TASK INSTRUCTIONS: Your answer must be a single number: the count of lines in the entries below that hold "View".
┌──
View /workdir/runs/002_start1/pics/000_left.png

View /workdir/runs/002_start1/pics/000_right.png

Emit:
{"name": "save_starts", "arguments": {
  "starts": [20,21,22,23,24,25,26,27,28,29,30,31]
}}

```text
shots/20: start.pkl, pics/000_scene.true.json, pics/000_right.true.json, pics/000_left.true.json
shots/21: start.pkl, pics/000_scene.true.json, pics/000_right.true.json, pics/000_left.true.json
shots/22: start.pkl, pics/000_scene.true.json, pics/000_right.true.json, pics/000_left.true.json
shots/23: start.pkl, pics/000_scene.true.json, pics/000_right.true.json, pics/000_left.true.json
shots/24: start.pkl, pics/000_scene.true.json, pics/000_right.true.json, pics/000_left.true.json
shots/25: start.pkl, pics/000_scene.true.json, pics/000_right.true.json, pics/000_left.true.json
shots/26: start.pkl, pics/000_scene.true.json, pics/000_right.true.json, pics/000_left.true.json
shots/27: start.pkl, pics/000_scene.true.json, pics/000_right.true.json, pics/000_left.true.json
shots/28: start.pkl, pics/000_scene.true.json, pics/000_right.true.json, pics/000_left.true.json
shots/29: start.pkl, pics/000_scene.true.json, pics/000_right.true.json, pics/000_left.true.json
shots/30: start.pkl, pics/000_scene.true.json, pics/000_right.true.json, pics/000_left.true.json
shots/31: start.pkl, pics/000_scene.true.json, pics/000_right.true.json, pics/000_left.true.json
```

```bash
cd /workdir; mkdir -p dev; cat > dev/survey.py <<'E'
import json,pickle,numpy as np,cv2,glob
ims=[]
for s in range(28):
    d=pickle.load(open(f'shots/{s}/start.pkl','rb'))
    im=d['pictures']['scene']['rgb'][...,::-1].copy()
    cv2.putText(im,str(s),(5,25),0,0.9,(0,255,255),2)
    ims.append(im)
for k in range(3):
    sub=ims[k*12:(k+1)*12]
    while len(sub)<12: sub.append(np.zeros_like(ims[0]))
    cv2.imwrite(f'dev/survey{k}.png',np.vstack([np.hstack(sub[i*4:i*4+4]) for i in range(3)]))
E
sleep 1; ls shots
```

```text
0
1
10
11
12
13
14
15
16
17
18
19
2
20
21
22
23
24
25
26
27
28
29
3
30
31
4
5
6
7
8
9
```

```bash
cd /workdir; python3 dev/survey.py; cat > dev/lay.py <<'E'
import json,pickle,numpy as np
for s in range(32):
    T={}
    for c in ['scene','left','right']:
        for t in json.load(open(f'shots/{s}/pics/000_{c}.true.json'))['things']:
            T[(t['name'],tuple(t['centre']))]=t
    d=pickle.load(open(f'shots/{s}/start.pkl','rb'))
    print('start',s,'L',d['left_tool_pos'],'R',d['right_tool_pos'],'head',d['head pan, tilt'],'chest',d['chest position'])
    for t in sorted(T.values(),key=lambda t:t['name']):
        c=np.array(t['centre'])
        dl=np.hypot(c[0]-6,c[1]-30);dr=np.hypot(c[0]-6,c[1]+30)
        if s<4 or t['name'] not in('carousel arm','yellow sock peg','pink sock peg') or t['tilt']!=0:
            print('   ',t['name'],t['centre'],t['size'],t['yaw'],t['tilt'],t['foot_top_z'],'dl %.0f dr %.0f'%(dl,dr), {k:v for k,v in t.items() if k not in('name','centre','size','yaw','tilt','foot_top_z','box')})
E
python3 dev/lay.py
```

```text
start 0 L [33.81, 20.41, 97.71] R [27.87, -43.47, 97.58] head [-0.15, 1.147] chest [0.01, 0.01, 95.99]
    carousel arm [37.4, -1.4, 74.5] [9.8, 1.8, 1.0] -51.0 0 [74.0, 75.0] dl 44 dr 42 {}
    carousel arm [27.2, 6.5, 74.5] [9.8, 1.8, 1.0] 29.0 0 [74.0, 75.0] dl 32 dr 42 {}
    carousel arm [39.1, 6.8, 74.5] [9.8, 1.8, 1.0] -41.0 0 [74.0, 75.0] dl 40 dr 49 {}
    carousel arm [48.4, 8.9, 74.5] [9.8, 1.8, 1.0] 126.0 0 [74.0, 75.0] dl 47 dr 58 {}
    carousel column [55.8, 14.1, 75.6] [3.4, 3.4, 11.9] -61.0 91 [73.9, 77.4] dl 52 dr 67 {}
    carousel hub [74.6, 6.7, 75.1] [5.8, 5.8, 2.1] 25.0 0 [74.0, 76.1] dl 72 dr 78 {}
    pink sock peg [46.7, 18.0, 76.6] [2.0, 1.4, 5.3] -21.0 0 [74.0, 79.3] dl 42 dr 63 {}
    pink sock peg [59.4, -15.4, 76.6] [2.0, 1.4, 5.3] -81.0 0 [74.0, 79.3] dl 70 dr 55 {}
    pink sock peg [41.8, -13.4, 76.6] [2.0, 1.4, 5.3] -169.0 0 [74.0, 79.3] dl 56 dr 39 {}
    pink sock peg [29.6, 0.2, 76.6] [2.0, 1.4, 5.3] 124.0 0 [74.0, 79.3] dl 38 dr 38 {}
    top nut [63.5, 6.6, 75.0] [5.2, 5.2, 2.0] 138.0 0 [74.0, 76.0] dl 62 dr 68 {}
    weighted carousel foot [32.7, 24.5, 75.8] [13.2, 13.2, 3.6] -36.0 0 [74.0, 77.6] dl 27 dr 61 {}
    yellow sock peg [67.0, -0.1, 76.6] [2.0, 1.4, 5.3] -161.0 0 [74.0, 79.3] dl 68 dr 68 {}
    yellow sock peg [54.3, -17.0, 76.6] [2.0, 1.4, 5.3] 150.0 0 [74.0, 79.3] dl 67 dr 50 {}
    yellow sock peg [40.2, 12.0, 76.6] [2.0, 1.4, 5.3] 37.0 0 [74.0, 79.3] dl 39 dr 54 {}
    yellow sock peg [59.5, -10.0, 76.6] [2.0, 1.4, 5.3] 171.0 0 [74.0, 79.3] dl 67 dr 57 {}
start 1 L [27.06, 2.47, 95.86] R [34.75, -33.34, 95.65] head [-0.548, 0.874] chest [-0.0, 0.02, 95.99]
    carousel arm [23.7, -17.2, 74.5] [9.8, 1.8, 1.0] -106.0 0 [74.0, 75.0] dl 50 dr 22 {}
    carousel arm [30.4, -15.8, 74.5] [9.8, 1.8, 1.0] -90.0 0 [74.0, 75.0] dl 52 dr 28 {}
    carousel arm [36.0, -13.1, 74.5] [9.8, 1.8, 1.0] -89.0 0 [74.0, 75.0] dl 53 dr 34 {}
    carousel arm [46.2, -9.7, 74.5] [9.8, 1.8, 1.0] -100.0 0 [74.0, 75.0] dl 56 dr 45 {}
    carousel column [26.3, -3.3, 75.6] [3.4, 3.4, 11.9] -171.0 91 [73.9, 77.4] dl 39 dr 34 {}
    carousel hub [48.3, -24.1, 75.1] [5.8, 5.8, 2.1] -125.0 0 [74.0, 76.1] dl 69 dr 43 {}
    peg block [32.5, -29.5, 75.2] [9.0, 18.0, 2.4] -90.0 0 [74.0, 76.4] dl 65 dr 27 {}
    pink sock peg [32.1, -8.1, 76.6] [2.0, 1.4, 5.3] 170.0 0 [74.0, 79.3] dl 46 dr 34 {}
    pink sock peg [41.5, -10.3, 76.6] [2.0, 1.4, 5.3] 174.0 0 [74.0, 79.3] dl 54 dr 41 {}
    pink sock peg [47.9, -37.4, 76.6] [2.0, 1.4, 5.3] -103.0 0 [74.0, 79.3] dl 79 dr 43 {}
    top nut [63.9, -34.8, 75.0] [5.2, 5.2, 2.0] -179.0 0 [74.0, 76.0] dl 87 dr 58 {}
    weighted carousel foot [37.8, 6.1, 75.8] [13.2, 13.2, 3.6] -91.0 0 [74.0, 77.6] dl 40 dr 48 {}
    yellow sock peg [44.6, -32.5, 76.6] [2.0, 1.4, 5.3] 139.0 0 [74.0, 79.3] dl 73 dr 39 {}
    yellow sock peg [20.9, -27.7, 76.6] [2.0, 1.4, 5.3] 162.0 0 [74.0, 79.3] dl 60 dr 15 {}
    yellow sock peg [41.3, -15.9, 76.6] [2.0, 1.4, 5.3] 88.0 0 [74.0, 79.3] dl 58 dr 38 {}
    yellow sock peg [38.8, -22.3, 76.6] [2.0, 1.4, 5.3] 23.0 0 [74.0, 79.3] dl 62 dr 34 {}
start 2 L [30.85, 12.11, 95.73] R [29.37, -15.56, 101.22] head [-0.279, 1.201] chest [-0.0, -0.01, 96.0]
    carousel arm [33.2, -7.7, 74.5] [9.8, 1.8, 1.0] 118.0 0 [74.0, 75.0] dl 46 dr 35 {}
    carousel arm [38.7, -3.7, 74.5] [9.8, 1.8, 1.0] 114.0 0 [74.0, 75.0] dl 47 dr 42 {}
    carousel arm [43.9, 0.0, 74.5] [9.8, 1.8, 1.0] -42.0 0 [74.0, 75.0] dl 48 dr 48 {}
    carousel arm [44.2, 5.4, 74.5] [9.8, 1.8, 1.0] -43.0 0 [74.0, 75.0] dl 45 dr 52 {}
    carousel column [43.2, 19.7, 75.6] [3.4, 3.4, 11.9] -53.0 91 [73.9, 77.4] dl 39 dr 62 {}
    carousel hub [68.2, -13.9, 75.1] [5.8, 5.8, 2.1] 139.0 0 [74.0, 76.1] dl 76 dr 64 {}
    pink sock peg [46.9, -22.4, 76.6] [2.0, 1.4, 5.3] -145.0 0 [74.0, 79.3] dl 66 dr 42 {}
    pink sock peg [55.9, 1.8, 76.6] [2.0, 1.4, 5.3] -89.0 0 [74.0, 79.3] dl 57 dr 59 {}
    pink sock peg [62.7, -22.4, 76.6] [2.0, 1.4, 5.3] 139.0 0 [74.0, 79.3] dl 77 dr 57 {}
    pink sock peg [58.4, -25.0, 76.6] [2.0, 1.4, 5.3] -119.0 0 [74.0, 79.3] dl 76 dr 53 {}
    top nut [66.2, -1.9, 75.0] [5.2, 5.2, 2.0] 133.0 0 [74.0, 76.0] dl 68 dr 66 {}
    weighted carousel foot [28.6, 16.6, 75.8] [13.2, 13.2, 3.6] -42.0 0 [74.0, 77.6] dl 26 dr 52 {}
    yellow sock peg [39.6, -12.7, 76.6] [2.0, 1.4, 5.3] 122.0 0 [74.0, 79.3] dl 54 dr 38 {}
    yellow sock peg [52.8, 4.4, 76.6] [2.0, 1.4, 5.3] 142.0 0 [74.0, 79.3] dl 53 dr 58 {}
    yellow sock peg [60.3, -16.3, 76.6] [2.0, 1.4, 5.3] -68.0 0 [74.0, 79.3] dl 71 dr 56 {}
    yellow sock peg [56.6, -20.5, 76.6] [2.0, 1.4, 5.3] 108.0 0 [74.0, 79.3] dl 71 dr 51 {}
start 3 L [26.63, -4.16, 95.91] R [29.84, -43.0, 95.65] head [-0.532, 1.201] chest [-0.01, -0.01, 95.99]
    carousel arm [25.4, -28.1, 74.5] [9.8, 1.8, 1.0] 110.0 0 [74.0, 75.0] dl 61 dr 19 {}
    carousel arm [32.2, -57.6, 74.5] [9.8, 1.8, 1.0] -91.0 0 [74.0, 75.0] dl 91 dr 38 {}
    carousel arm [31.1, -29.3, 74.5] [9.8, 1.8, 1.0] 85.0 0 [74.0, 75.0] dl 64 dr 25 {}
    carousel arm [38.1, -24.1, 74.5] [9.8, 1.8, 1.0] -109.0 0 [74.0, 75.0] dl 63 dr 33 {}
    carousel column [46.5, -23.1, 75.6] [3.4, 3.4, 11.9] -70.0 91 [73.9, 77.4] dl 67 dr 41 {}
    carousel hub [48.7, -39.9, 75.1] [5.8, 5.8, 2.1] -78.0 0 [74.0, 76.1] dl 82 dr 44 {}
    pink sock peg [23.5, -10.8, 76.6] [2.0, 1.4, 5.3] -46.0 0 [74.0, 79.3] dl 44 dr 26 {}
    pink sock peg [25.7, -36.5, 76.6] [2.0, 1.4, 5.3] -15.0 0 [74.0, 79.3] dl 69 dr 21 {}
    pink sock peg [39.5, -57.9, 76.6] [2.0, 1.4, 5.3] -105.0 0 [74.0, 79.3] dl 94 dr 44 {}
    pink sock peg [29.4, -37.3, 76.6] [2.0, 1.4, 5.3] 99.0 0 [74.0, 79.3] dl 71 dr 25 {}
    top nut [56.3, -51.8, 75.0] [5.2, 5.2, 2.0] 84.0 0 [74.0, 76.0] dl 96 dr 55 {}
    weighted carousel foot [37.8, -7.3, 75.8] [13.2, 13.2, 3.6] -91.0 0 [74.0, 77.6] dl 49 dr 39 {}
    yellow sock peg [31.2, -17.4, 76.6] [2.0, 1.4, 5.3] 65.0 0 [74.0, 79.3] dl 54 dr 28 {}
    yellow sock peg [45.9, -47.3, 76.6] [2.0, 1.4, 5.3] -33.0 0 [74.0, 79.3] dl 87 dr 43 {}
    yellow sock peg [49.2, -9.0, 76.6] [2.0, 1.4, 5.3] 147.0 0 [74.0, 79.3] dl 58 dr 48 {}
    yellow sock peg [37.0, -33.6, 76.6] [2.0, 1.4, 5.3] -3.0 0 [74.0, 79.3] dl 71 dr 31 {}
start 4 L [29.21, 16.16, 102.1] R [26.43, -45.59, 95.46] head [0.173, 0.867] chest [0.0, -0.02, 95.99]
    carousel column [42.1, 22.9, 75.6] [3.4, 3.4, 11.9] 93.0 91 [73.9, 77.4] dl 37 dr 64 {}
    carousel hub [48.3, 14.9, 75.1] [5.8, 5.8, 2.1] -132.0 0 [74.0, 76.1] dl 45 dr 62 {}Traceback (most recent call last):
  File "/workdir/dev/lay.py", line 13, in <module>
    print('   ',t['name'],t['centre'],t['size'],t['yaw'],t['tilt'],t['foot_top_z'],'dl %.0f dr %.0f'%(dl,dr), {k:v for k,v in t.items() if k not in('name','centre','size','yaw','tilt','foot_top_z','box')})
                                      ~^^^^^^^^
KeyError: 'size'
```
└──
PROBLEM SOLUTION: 2